Antwoord schriftelijke vragen : Antwoord op vragen van het lid Van Nispen over de weigering van een stichting om openheid van zaken te geven over de financiële afwikkeling van de stichting en het vermogen dat mede bestaat uit giften van derden
Vragen van het lid Van Nispen (SP) aan de Ministers van Justitie en Veiligheid en van Financiën over de weigering van een stichting om openheid van zaken te geven over de financiële afwikkeling van de stichting en het vermogen dat mede bestaat uit giften van derden (ingezonden 15 april 2025).
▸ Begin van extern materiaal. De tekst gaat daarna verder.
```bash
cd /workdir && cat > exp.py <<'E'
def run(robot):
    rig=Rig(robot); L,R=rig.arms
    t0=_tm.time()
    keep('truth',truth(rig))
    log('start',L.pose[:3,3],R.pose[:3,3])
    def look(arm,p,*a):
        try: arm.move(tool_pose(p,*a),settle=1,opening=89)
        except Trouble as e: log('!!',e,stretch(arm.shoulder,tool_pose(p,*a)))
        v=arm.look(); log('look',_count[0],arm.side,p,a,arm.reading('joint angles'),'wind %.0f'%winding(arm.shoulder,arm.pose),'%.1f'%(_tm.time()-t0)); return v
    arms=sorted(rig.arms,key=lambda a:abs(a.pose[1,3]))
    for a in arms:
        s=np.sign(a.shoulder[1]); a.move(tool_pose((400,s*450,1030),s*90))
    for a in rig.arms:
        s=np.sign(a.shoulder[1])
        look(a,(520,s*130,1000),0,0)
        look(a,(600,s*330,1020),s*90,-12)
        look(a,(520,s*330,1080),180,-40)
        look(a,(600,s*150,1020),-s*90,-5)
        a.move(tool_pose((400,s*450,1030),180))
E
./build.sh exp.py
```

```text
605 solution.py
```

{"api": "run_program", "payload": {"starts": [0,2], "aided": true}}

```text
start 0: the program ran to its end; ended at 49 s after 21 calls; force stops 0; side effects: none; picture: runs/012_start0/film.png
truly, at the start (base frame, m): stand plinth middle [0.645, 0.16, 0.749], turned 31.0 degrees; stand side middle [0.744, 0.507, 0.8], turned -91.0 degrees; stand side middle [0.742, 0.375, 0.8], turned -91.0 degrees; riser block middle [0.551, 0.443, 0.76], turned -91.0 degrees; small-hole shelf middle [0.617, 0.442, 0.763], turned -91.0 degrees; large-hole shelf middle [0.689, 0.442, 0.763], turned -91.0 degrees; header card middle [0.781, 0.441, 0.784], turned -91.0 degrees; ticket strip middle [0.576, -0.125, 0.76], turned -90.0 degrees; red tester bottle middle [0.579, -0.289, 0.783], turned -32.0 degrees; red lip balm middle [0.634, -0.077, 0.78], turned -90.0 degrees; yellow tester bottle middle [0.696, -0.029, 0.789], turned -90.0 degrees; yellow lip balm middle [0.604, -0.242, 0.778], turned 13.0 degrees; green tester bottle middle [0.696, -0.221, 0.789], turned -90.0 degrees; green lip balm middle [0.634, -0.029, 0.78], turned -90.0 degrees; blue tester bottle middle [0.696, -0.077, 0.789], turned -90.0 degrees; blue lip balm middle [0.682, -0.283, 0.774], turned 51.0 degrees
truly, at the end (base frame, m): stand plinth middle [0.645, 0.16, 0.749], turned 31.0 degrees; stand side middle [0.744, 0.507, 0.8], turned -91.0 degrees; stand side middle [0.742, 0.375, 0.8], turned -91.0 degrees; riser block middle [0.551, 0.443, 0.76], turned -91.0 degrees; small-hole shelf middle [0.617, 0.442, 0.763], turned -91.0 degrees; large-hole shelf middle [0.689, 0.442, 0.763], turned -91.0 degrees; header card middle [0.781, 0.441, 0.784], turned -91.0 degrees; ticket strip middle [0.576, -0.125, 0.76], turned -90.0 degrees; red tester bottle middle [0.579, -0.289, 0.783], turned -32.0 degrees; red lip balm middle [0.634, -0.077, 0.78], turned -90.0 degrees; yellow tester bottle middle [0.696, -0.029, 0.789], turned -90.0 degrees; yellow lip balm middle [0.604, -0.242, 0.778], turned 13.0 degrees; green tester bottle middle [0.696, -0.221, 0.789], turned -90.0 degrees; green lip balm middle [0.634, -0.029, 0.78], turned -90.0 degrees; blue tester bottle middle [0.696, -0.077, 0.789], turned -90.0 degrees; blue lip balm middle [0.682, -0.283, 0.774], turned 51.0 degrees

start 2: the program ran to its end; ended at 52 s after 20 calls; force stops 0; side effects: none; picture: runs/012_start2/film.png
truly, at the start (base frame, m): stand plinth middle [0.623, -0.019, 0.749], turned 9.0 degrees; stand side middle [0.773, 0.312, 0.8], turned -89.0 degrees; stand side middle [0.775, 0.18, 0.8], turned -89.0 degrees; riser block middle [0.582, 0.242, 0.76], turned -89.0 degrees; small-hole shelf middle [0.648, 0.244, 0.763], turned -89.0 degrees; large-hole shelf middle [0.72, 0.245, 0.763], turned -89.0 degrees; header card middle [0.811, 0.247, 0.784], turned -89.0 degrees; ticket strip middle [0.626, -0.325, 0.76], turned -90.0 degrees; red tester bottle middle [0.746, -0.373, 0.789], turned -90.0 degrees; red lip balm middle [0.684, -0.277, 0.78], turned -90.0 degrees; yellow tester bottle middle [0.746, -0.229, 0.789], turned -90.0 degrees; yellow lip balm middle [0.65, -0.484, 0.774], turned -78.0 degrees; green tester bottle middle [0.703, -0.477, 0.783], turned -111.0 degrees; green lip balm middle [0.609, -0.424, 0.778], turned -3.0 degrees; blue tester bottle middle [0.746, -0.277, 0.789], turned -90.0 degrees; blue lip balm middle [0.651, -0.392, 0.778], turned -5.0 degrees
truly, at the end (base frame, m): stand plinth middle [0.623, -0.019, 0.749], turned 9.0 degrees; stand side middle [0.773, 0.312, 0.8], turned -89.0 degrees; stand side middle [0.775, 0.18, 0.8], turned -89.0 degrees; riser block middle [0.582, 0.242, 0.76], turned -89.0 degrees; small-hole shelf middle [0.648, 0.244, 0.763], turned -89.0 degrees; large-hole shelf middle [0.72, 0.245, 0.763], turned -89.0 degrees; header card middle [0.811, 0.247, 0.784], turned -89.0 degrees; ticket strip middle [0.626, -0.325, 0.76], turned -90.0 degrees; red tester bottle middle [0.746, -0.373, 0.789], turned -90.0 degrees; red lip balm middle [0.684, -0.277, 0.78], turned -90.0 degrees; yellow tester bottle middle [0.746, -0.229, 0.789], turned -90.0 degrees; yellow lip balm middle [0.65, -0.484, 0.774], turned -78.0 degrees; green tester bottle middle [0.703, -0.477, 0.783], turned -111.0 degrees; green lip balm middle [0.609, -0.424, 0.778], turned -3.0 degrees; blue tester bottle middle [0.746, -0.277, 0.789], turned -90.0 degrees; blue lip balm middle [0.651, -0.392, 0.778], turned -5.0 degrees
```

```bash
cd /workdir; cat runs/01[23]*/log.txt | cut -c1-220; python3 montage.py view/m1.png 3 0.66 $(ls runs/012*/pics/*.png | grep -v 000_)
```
Antwoord van Staatssecretaris Struycken (Justitie en Veiligheid), mede namens de Staatssecretaris
van Financiën (ontvangen 11 juni 2025). Zie ook Aanhangsel Handelingen, vergaderjaar
2024–2025, nr. 2181
Vraag 1
Wat is uw reactie op het bericht dat de Stichting Kanjer Wens weigert openheid van
zaken te geven over de financiële afwikkeling van de stichting?1 Kunt u zich voorstellen dat veel mensen willen weten wat er met hun donaties is gebeurd?
Antwoord 1
Het kabinet meent dat een transparante, efficiënte, effectieve en controleerbare filantropische
sector bijdraagt aan het creëren en behouden van vertrouwen van donateurs. Het kabinet
kan zich daarom goed voorstellen dat donateurs ook inzicht willen hebben in de gang
van zaken omtrent de financiële afwikkeling en vereffening van een ontbonden stichting.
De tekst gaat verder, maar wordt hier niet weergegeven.